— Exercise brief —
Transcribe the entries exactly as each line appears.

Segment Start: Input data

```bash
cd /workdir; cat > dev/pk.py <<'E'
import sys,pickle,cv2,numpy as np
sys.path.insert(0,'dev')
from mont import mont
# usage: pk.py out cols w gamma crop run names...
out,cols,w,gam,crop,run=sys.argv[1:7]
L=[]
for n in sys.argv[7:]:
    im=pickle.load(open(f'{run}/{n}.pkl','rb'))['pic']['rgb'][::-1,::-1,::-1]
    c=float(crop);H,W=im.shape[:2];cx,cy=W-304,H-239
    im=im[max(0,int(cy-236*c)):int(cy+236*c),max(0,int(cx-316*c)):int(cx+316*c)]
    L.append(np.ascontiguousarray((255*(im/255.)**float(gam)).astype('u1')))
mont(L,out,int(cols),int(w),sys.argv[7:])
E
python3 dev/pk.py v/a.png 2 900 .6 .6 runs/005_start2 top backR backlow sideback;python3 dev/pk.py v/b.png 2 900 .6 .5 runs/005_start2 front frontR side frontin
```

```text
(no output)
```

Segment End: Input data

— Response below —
```bash
cd /workdir; cat > dev/pk.py <<'E'
import sys,pickle,cv2,numpy as np
sys.path.insert(0,'dev')
from mont import mont
# usage: pk.py out cols w gamma crop run names...
out,cols,w,gam,crop,run=sys.argv[1:7]
L=[]
for n in sys.argv[7:]:
    im=pickle.load(open(f'{run}/{n}.pkl','rb'))['pic']['rgb'][::-1,::-1,::-1]
    c=float(crop);H,W=im.shape[:2];cx,cy=W-304,H-239
    im=im[max(0,int(cy-236*c)):int(cy+236*c),max(0,int(cx-316*c)):int(cx+316*c)]
    L.append(np.ascontiguousarray((255*(im/255.)**float(gam)).astype('u1')))
mont(L,out,int(cols),int(w),sys.argv[7:])
E
python3 dev/pk.py v/a.png 2 900 .6 .6 runs/005_start2 top backR backlow sideback;python3 dev/pk.py v/b.png 2 900 .6 .5 runs/005_start2 front frontR side frontin
```

```text
(no output)
```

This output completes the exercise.